Leeson [née Plunkett], Margaret (1727–1797), courtesan and writer

Peg Plunkett (c. 1727 – 1797) was an Irish brothel keeper in Dublin who wrote her memoirs in three volumes.

==Life==
Margaret Plunkett was born in the Irish county of Westmeath around 1727. (Her date of birth is not accepted by all who have written about her: Francis Leeson believed she was born about 1736 and Julie Peakman, the author of Peg Plunkett: memoirs of a whore, prefers a birth date of about 1742.) She was one of eight of her mother's 22 children who survived childhood. Because of her mother's death and brother's abuse she moved to Dublin. In Dublin the teenage Plunkett became pregnant and she was kept by the child's father until the child died. This was the first of six of her children who died. At this point she lost everything and took again to being unmarried and relying on the support of men. Amongst these was a Mr Leeson whom Plunkett did not marry but she did adopt his surname. Plunkett never revealed the identity of this man but he is believed to have been Joseph Leeson, 2nd Earl of Milltown.

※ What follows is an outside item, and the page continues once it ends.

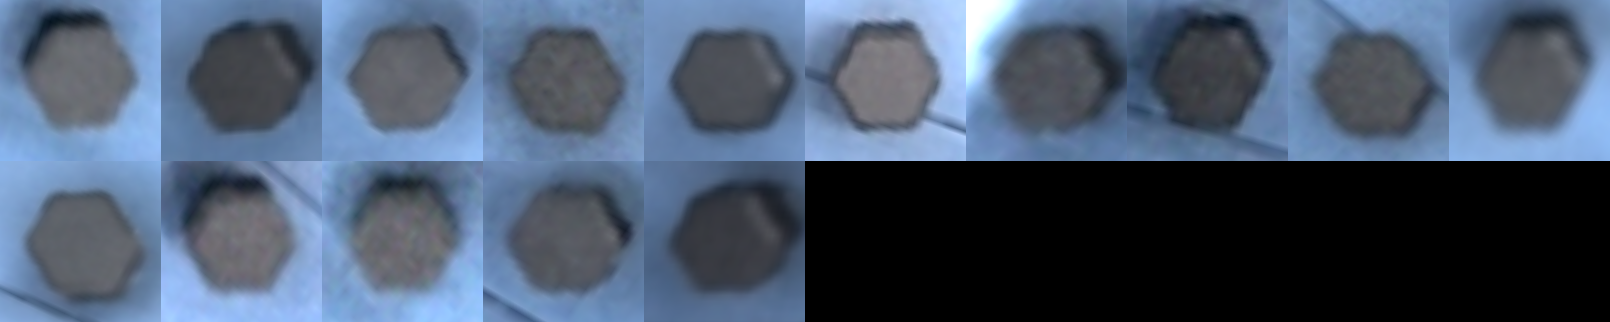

Plunkett became head of her own household when she started her first brothel with a friend, Sally Hayes, in Drogheda Street in Dublin. Plunkett was successful in court against Richard Crosbie, the leader of a notorious gang known as the Pinking Dindies. This group of upper-class youths and failed students carried swords with which they used to mug the unfortunate. They were known for taking the "booty" from prostitutes and brothels and they continued in this practice, despite the law, for many years. Crosbie was sent to jail for an attack on Plunkett that ended a pregnancy and caused another of her children to die; it was said that Crosbie could have faced a murder charge.

The business had other addresses but finally occupied premises in Pitt Street (now Balfe Street, near Grafton Street). Plunkett took her exploiters to the courts on more than one occasion and she was said to enjoy local support because her business attracted customers to other nearby businesses.

Plunkett retired after thirty years to Blackrock. She was said to have had a secret pension from the Irish government at one point.

As her income reduced she began to write her memoirs. It is presumed that the motive was to profit by threatening to name her former lovers. She died aged 70 in 1797 and her obituary was published in the Dublin Evening Post on 17 May.

==Legacy==
Besides her three-volume autobiography there is a contemporary biography of her and a radio documentary. Her original memoirs have also been re-published in edited form.